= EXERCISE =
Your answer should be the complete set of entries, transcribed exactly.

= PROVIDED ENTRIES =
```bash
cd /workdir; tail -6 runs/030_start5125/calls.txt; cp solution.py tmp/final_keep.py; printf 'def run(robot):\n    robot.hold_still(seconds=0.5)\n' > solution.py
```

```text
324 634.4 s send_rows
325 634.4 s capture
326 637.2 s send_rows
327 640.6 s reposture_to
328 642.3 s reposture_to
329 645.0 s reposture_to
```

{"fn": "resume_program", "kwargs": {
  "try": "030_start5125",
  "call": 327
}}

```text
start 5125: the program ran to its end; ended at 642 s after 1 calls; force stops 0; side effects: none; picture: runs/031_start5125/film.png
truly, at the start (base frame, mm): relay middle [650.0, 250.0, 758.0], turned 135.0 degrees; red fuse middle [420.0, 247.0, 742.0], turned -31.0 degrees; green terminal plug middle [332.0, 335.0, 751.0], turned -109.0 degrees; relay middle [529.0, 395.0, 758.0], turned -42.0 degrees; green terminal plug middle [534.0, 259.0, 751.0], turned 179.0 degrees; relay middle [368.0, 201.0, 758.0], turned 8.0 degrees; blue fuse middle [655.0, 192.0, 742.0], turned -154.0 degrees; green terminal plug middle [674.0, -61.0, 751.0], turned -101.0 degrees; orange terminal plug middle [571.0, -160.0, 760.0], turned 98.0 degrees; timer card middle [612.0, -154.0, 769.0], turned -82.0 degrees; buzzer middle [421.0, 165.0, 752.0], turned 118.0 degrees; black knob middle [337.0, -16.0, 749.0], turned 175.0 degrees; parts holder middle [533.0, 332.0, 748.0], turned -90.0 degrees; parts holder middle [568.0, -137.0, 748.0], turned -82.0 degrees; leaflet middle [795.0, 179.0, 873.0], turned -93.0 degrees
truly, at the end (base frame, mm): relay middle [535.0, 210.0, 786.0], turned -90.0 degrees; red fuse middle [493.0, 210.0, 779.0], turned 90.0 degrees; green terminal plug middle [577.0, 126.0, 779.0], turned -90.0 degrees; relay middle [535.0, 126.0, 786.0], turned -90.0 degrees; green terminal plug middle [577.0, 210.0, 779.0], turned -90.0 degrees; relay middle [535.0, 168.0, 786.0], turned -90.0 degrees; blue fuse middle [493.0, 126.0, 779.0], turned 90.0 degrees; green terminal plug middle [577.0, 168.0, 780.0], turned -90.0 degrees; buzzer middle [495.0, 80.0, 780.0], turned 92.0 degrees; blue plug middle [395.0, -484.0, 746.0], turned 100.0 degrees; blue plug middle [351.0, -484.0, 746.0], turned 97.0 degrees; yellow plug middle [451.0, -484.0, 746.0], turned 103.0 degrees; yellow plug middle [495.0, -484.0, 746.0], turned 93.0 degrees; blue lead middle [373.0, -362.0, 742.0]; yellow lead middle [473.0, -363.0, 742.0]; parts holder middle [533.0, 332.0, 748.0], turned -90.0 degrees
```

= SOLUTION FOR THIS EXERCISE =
```bash
cd /workdir; tail -6 runs/030_start5125/calls.txt; cp solution.py tmp/final_keep.py; printf 'def run(robot):\n    robot.hold_still(seconds=0.5)\n' > solution.py
```

```text
324 634.4 s send_rows
325 634.4 s capture
326 637.2 s send_rows
327 640.6 s reposture_to
328 642.3 s reposture_to
329 645.0 s reposture_to
```

{"fn": "resume_program", "kwargs": {
  "try": "030_start5125",
  "call": 327
}}

```text
start 5125: the program ran to its end; ended at 642 s after 1 calls; force stops 0; side effects: none; picture: runs/031_start5125/film.png
truly, at the start (base frame, mm): relay middle [650.0, 250.0, 758.0], turned 135.0 degrees; red fuse middle [420.0, 247.0, 742.0], turned -31.0 degrees; green terminal plug middle [332.0, 335.0, 751.0], turned -109.0 degrees; relay middle [529.0, 395.0, 758.0], turned -42.0 degrees; green terminal plug middle [534.0, 259.0, 751.0], turned 179.0 degrees; relay middle [368.0, 201.0, 758.0], turned 8.0 degrees; blue fuse middle [655.0, 192.0, 742.0], turned -154.0 degrees; green terminal plug middle [674.0, -61.0, 751.0], turned -101.0 degrees; orange terminal plug middle [571.0, -160.0, 760.0], turned 98.0 degrees; timer card middle [612.0, -154.0, 769.0], turned -82.0 degrees; buzzer middle [421.0, 165.0, 752.0], turned 118.0 degrees; black knob middle [337.0, -16.0, 749.0], turned 175.0 degrees; parts holder middle [533.0, 332.0, 748.0], turned -90.0 degrees; parts holder middle [568.0, -137.0, 748.0], turned -82.0 degrees; leaflet middle [795.0, 179.0, 873.0], turned -93.0 degrees
truly, at the end (base frame, mm): relay middle [535.0, 210.0, 786.0], turned -90.0 degrees; red fuse middle [493.0, 210.0, 779.0], turned 90.0 degrees; green terminal plug middle [577.0, 126.0, 779.0], turned -90.0 degrees; relay middle [535.0, 126.0, 786.0], turned -90.0 degrees; green terminal plug middle [577.0, 210.0, 779.0], turned -90.0 degrees; relay middle [535.0, 168.0, 786.0], turned -90.0 degrees; blue fuse middle [493.0, 126.0, 779.0], turned 90.0 degrees; green terminal plug middle [577.0, 168.0, 780.0], turned -90.0 degrees; buzzer middle [495.0, 80.0, 780.0], turned 92.0 degrees; blue plug middle [395.0, -484.0, 746.0], turned 100.0 degrees; blue plug middle [351.0, -484.0, 746.0], turned 97.0 degrees; yellow plug middle [451.0, -484.0, 746.0], turned 103.0 degrees; yellow plug middle [495.0, -484.0, 746.0], turned 93.0 degrees; blue lead middle [373.0, -362.0, 742.0]; yellow lead middle [473.0, -363.0, 742.0]; parts holder middle [533.0, 332.0, 748.0], turned -90.0 degrees
```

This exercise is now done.